Next, Arroyo et al. (2016) uncovered dopaminergic signaling as the underlying mechanism for wave-dependent modulation of ipRGC gap junction networks. They used the novel cell-based neurotransmitter fluorescent engineered reporters (CNiFERs), which are engineered cells expressing the dopamine receptor D2 (DRD2) and a FRET-based Ca 2+ indicator. The CNiFERs show an enhanced FRET ratio when there is an increase in extracellular dopamine. When depositing CNiFERs on the inner limiting membrane of the retina and simultaneously performing whole-cell voltage clamp and FRET imaging, the authors found a correlation between retinal waves and FRET transients, strongly suggesting that retinal waves induce dopamine release ( Arroyo et al., 2016 ). Subsequent pharmacological blockade of DRD1, but not DRD2 increased the number of light-responsive cells, likely through increasing the extent of ipRGC coupling networks. These results suggest that wave-dependent modulation of ipRGC gap junction networks is achieved through regulation of the strength of dopaminergic signaling in the developing retina. Intriguingly, one recent study in adult retina shows that ipRGCs signal to dopaminergic amacrine cells through intra-retinal axon collaterals, suggesting a possible reciprocal regulation in which ipRGCs control dopamine release, thereby modulating their gap junction networks ( Prigge et al., 2016 ).

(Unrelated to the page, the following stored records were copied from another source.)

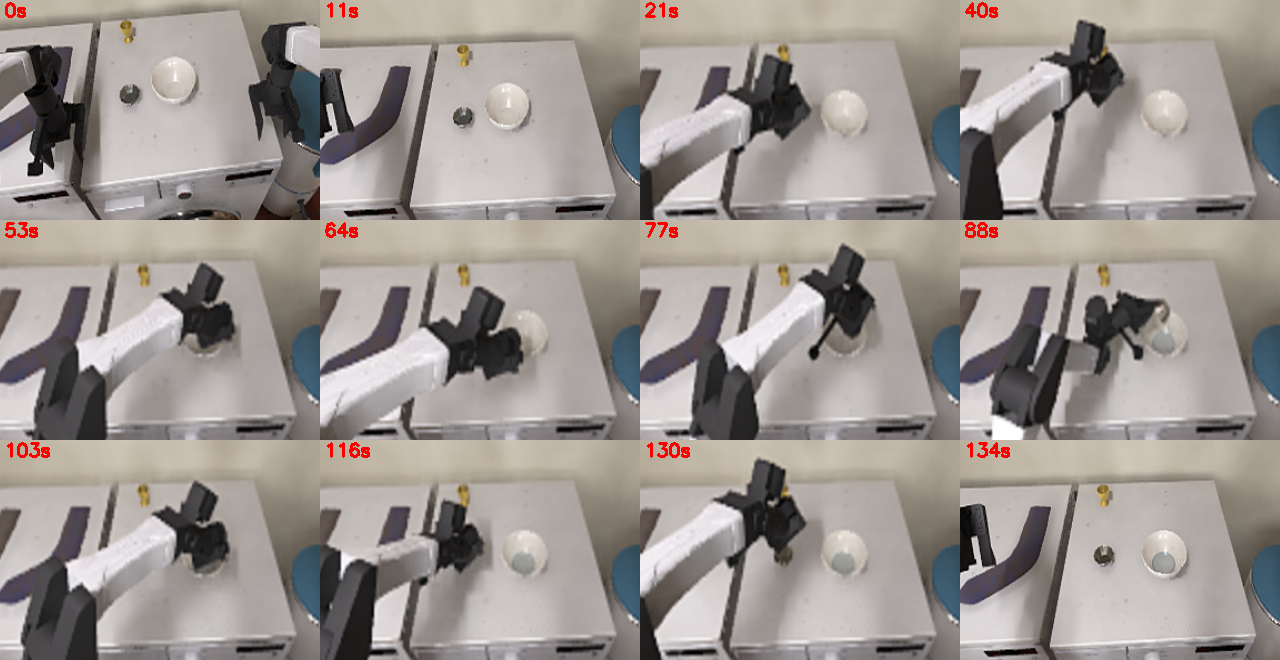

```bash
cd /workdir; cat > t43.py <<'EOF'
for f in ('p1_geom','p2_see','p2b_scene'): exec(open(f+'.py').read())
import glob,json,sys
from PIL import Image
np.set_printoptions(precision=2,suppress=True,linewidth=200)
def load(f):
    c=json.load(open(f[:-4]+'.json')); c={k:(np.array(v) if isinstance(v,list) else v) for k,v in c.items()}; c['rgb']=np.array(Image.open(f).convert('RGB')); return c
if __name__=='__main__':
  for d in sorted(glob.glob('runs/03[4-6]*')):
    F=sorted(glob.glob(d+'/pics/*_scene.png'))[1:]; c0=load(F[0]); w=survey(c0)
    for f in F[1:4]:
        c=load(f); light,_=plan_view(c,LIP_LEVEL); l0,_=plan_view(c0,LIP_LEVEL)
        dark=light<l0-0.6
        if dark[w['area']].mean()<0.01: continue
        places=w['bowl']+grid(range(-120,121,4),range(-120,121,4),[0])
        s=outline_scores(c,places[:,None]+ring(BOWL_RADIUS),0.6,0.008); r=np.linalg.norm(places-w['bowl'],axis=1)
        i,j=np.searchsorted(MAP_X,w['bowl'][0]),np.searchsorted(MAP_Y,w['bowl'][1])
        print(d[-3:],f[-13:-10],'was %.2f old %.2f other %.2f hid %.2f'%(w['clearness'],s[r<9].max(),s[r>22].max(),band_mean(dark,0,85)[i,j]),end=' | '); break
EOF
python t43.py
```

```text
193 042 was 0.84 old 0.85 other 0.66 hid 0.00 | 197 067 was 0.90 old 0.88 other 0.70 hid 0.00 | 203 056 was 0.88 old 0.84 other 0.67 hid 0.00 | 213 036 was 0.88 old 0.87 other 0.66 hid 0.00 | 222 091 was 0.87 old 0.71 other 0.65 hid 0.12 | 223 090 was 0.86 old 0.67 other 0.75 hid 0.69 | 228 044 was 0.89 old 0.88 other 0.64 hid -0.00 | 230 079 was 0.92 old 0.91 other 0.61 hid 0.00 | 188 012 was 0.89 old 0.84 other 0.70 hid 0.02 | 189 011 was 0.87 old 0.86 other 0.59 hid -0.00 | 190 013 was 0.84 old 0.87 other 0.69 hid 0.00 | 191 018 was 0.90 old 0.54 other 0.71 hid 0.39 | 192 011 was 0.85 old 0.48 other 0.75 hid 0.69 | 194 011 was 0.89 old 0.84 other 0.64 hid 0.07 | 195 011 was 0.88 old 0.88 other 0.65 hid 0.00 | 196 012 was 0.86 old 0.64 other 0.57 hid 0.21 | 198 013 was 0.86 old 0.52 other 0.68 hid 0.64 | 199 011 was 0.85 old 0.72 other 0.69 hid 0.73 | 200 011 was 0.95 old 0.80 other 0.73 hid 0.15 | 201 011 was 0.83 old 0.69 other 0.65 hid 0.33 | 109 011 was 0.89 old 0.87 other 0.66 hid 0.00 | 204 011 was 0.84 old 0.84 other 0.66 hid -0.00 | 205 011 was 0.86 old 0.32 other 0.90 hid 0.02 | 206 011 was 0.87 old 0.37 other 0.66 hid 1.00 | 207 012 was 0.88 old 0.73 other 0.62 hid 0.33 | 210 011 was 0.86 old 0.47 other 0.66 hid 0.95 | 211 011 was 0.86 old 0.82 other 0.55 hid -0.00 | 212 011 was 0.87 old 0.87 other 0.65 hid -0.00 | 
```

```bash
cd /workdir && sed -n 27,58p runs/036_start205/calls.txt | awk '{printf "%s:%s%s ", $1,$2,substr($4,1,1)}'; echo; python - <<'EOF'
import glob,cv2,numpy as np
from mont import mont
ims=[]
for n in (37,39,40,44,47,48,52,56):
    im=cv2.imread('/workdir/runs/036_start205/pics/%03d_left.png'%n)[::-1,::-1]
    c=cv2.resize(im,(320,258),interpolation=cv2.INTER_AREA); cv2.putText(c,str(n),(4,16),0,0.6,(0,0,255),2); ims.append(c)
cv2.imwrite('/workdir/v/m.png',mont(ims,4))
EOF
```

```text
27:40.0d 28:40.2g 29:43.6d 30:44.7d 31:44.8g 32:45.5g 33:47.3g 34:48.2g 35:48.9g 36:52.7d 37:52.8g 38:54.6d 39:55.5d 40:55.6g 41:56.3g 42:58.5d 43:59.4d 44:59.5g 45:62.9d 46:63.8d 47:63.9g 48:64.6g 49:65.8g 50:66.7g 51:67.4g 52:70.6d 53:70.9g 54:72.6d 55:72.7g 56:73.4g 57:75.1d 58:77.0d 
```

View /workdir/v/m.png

However, it is important to note that dopamine is released by dopaminergic amacrine cells and exerts its effect through volume transmission, which essentially affects all the retinal cell types expressing dopamine receptors. Among five dopamine receptor subtypes (DRD1-5), DRD1, 2, 4, and 5 are shown to be expressed in rodent ipRGCs ( Sekaran et al., 2005 ; Van Hook et al., 2012 ), and DRD4 signaling is involved in circadian photoentrainment ( Jackson et al., 2011 ). Future analysis of the role of these dopamine receptor subtypes in regulating ipRGCs gap junction networks should be conducted using both pharmacological and genetic manipulation of these receptors. Interestingly, activation of A1 and muscarinic acetylcholine receptors on ipRGCs by adenosine and acetylcholine, respectively, has recently been shown in neonatal retina to influence light responses ( Sodhi and Hartwick, 2014 , 2016 ). The way in which other neurotransmission pathways interact to modulate the extent of ipRGC gap junction networks might be more complex than previously imagined.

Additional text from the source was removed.